As with other estimates of AKI prevalence, there has been significant variability in the rates of AKI in paediatric ICU populations. One of the most recent and comprehensive studies published in the New England Journal of Medicine found that 26.9% of patients admitted to 32 different paediatric ICUs had AKI. 3 11.6% of these patients had severe AKI, which was associated with a 77% increase in the risk of death, underlying the need for effective detection and intervention in this setting. However, the rate of AKI in children associated with hospital stays is small given the lower underlying rate of paediatric ICU admissions. Only an estimated 5% of ICU beds in the US are dedicated to paediatrics, or around 4,000 in total.4 We estimate approximately 240,000 admissions per year, based on reported occupancy of 59 patients per bed per year.5

Because of these factors, we believe that revenue from the paediatric market will be small compared to the much larger adult markets. Albeit, this is balanced with the low investment needed to date for this application. There are additional factors apart from revenue from paediatrics that we consider valuable. Clearance in paediatrics would allow a unified treatment algorithm where all ICU admissions are treated similarly. We believe this has the potential to aid adoption. Moreover, there is significant value in the goodwill in treating this population. Finally, there is the potential for clearance in paediatrics to translate into a future targeting of neonates. Neonates are hospitalised at significantly higher rates, accounting for 73% of all hospital admissions in patients under 18,6 and approximately 20,000 ICU beds.4 There is increasing awareness of AKI in this population and the associated risks: rates of AKI in very low birth weight infants have been measured as high as 40%.7

We have increased our valuation to DKK966m or DKK5.83 per share, from DKK952.8m or DKK5.75 per share. We have increased the probability of success for the paediatric NGAL program to 60% (from 45%) on the basis of the recent submission with breakthrough therapy designation. We believe that the designation signals a willingness on the part of the FDA to consider clearance based on retrospective data, and that both this willingness and the lower clinical barriers are encouraging for the successful clearance of the product. Other adjustments to our model include rolling forward our NPVs, which is offset by lower cash (DKK32.2m vs DKK46.7m) and an increase to our unallocated costs associated with increased administrative costs going forward (more below). We expect to update our valuation following the clearance decision from the FDA for the paediatric test, expected by the end of July.
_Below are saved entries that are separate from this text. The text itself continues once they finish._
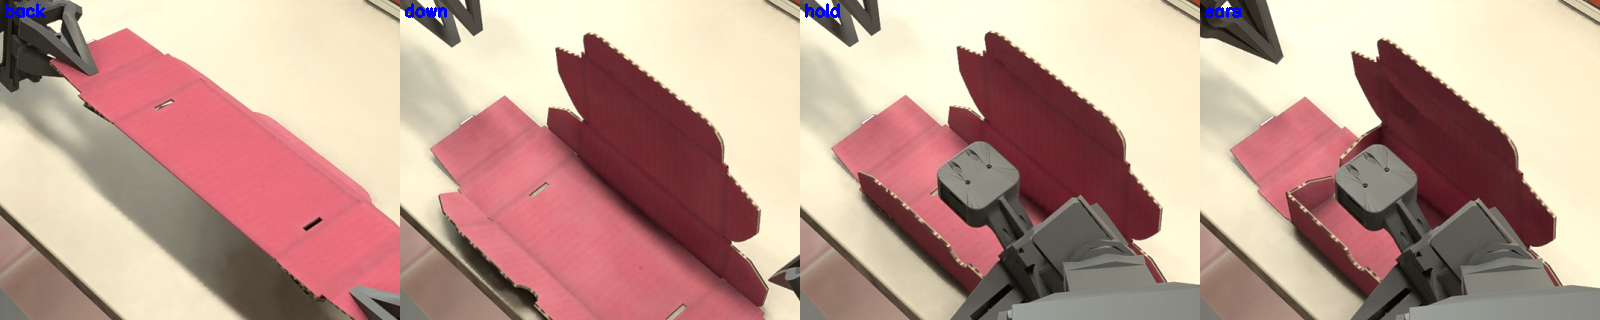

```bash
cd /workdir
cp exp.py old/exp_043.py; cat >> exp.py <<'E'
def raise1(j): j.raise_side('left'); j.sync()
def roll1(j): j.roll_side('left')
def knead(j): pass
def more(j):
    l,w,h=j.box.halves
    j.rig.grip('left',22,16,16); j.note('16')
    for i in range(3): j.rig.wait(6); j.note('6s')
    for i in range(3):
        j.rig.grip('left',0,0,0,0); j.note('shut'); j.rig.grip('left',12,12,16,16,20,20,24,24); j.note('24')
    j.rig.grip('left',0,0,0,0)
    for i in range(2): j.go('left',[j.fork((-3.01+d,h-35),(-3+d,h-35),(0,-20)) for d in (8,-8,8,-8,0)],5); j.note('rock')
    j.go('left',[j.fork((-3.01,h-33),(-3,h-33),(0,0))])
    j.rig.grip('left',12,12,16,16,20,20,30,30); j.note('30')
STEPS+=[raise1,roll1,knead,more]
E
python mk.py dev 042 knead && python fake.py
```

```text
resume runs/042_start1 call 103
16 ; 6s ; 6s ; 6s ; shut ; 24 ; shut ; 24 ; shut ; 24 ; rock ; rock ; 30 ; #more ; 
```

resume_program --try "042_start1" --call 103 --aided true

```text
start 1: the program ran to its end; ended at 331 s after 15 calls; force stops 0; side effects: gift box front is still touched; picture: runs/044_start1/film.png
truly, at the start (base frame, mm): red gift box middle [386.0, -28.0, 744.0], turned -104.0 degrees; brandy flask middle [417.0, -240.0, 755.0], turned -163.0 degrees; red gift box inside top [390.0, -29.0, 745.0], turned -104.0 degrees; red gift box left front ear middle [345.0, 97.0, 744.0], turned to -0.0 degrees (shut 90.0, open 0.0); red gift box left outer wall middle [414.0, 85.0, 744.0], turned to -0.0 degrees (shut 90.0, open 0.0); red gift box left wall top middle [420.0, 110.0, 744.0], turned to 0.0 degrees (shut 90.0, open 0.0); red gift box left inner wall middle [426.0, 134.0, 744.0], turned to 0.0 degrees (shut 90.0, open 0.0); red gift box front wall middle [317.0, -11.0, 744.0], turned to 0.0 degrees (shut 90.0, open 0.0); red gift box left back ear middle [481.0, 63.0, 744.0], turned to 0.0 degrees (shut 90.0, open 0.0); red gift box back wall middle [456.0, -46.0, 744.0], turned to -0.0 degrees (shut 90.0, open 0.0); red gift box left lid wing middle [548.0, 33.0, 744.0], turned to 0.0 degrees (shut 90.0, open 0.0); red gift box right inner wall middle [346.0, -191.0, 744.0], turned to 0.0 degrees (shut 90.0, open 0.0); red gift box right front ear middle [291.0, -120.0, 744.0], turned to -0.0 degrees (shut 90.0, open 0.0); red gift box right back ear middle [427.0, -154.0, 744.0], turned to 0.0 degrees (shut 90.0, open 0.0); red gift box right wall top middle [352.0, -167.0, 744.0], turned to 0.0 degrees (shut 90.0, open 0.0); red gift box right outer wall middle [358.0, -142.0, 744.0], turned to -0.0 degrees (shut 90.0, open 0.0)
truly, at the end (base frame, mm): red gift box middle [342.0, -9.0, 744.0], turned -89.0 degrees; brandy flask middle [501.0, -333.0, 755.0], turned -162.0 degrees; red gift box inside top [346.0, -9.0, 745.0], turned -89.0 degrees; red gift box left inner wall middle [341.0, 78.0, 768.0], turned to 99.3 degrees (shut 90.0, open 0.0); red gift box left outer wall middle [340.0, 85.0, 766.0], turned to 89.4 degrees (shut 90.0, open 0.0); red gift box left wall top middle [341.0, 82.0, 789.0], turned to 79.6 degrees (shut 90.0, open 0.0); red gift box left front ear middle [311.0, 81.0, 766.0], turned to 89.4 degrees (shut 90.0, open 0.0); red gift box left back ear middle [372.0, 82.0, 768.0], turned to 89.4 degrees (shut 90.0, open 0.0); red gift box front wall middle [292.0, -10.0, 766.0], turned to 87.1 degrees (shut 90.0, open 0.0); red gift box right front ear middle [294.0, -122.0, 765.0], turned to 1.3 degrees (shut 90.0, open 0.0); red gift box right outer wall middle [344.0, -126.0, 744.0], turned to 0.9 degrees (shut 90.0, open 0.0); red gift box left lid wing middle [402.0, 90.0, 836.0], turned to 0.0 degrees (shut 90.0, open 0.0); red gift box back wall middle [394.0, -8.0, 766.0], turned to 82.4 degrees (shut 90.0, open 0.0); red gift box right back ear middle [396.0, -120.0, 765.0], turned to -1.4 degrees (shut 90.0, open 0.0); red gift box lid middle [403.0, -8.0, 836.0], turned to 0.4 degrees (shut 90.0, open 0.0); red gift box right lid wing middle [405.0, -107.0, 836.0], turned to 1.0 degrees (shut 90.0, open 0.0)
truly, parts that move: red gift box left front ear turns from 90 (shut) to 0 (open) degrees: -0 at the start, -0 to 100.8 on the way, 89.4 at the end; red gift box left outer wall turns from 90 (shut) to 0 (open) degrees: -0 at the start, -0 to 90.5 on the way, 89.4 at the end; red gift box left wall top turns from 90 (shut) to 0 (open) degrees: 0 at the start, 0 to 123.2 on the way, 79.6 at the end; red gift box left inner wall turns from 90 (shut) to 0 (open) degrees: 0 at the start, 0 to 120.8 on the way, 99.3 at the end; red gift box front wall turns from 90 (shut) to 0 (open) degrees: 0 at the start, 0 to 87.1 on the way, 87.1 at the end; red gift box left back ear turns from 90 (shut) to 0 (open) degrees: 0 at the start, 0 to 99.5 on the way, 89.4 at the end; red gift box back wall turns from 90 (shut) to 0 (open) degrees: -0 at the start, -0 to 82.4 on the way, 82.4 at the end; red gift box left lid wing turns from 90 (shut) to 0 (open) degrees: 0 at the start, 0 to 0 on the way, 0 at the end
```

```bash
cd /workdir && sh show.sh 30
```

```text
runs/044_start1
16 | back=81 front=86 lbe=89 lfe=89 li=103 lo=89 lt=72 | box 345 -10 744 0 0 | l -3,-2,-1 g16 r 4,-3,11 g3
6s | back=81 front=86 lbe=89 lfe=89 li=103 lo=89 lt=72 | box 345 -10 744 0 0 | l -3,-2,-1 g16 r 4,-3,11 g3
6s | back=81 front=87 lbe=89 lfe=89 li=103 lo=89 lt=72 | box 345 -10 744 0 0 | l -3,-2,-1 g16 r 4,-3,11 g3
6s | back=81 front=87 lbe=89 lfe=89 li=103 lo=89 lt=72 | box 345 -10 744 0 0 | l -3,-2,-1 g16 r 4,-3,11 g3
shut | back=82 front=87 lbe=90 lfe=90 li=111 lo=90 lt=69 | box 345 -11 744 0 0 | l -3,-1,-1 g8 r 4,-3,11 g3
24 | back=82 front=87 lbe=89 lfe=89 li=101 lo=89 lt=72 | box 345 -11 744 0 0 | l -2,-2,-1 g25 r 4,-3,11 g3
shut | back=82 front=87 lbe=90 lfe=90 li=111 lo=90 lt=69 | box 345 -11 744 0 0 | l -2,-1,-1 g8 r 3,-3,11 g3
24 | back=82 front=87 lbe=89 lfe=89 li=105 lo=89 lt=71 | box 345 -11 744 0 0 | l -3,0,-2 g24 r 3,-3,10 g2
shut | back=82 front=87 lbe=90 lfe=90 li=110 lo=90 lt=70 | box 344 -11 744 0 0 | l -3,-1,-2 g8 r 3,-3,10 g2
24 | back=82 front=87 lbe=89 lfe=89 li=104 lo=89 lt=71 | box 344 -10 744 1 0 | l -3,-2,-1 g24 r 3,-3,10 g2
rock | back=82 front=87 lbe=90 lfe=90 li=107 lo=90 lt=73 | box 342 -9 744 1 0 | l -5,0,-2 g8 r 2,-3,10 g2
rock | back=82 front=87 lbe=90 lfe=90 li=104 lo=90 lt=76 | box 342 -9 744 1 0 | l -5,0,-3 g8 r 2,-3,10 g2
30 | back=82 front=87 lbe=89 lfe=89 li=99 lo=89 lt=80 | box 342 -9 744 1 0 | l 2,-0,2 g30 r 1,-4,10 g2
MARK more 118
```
The company reported revenue of DKK5.5m and an operating loss of DKK17.1m for Q119. Revenue was down sequentially (from DKK8.9m in Q418), albeit roughly in line with previous first quarters (DKK5.7m in Q117, DKK4.6m in Q118). The company continues to expand its operations, including the hiring of a president of its US organisation. We have increased our administrative costs for 2019 and onward slightly (DKK23.0m from DKK21.0m) to account for building out the US apparatus. This has slightly increased our expected financing requirement to DKK40m from DKK35m, which we record as illustrative debt in 2020. The company ended the quarter with net cash of DKK32.2m. The company maintained guidance of approximately DKK 40m in revenue and an operating loss of approximately DKK 45m for the full year.